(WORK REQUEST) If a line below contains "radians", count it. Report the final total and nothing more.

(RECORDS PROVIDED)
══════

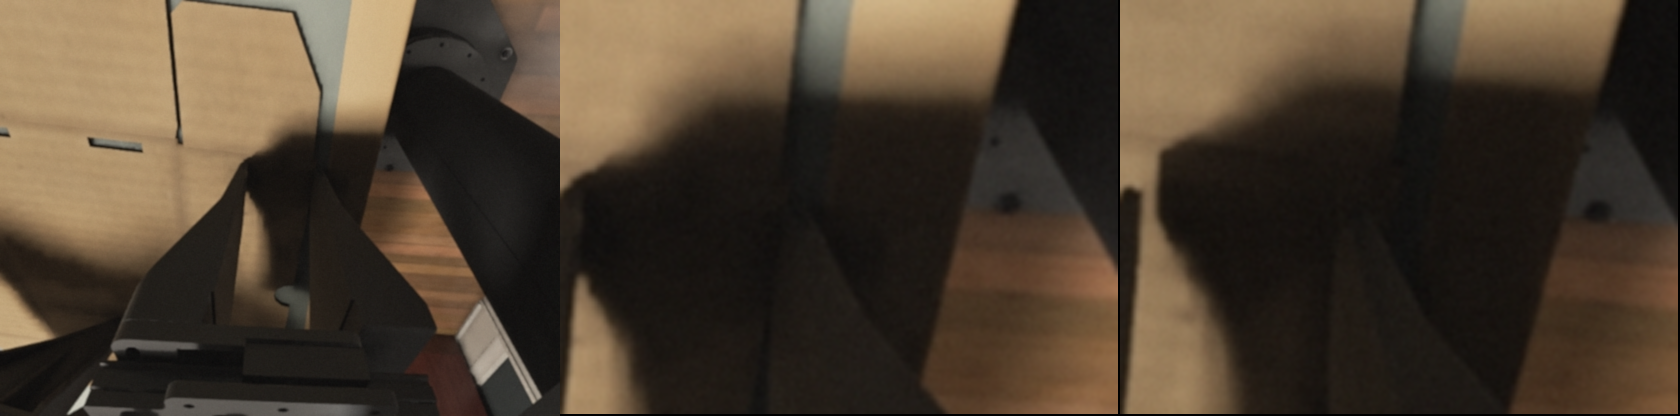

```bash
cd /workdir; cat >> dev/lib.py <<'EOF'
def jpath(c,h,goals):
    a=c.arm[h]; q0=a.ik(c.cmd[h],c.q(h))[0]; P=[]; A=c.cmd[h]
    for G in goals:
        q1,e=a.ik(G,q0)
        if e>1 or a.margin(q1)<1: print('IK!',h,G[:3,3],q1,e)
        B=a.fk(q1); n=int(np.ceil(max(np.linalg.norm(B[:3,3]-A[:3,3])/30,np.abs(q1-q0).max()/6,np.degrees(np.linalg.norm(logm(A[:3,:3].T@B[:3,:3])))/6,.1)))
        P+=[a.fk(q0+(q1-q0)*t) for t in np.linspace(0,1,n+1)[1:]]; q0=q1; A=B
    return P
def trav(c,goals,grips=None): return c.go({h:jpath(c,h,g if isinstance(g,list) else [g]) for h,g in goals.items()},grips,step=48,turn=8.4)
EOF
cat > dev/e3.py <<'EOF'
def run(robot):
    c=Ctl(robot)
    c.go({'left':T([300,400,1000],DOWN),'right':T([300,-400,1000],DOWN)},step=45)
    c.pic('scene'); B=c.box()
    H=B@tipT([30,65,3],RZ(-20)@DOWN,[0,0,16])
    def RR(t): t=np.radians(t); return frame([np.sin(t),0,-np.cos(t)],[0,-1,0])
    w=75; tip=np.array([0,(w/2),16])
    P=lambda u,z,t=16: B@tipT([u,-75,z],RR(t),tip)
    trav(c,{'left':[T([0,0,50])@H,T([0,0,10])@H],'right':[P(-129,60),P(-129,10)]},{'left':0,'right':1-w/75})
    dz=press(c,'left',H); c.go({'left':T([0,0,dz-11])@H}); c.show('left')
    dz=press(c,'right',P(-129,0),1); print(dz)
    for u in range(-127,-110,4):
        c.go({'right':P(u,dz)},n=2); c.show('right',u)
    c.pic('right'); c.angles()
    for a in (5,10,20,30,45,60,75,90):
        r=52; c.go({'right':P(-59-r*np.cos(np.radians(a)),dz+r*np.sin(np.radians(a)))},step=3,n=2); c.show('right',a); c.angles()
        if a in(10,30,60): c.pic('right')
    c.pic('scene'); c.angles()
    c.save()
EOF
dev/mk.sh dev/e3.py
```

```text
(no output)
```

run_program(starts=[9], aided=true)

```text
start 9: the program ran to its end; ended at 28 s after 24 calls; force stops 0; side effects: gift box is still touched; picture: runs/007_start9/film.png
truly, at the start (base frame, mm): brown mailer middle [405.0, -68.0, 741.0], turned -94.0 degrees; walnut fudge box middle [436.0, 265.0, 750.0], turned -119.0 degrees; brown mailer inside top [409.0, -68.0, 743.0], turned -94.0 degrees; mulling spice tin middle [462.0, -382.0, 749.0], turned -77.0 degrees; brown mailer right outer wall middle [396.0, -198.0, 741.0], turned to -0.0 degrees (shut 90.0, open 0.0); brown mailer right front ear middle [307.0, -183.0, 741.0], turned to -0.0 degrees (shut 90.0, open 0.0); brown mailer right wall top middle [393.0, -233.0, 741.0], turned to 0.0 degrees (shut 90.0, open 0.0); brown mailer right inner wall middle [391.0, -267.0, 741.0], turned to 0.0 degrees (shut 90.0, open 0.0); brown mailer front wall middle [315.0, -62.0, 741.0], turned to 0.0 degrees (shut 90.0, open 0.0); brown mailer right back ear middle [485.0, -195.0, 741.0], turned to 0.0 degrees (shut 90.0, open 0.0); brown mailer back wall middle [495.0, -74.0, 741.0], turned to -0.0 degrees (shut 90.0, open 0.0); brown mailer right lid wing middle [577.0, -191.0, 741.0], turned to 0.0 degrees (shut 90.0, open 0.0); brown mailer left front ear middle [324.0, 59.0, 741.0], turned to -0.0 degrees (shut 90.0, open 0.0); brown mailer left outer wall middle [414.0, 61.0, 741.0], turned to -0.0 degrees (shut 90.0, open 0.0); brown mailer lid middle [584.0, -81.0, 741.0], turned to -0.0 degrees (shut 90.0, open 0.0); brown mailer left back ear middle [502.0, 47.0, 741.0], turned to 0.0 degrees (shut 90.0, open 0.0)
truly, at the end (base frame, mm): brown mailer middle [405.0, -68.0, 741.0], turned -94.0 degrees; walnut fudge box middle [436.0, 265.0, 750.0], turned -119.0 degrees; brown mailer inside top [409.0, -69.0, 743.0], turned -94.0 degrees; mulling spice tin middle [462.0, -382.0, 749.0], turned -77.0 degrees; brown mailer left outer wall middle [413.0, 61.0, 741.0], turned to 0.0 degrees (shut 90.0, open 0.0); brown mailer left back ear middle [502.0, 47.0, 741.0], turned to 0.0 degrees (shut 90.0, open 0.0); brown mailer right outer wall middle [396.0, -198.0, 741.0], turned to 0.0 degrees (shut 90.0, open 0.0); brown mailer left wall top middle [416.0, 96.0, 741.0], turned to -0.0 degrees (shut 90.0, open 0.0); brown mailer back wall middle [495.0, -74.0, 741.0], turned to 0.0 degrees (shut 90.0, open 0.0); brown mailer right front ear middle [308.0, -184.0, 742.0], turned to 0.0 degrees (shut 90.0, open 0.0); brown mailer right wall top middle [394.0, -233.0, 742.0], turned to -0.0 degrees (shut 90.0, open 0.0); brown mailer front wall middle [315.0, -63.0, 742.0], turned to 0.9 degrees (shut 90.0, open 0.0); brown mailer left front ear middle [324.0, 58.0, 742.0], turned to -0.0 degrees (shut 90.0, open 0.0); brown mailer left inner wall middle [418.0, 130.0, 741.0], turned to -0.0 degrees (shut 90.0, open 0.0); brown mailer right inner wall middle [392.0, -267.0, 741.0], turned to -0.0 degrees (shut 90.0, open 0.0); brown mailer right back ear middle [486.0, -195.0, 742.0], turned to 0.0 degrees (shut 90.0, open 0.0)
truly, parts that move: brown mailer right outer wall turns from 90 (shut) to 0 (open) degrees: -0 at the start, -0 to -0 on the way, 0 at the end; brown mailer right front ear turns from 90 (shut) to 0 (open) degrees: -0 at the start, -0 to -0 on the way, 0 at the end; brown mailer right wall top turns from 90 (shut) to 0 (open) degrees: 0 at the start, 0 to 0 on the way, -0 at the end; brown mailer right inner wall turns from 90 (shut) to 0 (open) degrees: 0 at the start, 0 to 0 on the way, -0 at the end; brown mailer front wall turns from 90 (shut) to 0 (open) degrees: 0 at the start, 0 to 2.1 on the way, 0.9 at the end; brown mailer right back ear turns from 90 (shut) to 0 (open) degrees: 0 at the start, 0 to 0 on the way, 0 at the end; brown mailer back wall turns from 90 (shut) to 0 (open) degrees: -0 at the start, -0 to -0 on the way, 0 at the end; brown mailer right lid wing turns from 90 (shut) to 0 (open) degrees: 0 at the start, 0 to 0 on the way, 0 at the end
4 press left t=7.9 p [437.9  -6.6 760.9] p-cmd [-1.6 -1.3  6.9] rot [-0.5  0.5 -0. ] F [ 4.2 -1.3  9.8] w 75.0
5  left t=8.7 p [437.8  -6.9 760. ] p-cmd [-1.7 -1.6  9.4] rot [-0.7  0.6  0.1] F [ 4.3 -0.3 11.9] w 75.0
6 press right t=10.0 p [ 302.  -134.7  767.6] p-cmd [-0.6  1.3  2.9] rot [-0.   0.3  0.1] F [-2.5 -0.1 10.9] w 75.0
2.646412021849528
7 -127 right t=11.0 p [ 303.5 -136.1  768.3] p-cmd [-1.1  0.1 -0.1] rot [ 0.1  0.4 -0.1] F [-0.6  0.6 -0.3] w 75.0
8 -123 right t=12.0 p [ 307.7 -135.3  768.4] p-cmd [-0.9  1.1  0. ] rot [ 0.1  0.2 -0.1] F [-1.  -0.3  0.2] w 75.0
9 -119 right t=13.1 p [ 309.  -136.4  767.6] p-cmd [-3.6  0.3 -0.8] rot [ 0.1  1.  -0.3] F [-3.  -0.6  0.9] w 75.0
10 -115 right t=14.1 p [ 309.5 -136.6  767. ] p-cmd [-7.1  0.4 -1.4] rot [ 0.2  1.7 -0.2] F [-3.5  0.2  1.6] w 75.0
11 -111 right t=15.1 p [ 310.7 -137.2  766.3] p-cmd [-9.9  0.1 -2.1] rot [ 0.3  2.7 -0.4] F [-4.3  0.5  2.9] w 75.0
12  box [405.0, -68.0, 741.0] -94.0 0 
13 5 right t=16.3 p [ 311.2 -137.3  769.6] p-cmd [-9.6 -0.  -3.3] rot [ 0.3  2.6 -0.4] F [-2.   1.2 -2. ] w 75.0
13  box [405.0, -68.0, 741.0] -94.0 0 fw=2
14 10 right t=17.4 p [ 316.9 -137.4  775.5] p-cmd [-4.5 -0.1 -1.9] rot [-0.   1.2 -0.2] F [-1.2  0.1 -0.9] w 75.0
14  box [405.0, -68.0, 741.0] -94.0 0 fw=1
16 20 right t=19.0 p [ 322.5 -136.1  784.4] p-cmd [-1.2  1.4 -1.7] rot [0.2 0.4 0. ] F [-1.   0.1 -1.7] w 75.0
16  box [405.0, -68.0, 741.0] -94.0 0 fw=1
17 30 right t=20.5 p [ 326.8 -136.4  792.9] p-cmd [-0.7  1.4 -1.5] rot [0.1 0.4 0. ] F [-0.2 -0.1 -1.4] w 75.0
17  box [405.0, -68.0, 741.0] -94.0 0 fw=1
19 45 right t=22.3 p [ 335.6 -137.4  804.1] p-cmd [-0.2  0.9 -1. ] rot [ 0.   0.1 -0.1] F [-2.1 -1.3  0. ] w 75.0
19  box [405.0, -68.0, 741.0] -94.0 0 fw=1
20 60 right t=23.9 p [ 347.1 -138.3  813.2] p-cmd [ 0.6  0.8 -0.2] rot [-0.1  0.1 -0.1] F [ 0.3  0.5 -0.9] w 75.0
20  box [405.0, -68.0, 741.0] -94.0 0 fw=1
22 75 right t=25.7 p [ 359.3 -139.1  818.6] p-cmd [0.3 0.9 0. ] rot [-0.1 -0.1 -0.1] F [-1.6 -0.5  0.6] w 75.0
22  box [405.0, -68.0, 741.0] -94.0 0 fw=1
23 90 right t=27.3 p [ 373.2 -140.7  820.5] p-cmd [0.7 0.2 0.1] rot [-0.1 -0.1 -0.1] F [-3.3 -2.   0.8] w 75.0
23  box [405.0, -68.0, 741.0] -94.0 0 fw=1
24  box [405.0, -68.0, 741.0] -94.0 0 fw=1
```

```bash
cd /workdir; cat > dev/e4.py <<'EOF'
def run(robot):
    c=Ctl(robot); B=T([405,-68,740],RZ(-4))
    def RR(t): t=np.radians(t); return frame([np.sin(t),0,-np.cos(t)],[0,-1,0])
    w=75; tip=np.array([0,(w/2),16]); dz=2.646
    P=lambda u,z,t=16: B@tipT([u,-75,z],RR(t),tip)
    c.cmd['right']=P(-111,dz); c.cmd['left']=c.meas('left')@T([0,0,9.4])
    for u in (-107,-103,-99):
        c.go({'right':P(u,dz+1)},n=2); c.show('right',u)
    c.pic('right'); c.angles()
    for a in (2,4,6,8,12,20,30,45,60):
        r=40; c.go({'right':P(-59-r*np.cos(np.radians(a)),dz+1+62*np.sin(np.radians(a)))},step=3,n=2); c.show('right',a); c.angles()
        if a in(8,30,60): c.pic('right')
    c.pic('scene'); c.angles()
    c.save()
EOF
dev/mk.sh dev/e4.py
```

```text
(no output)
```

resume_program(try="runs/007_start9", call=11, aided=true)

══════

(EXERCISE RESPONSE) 4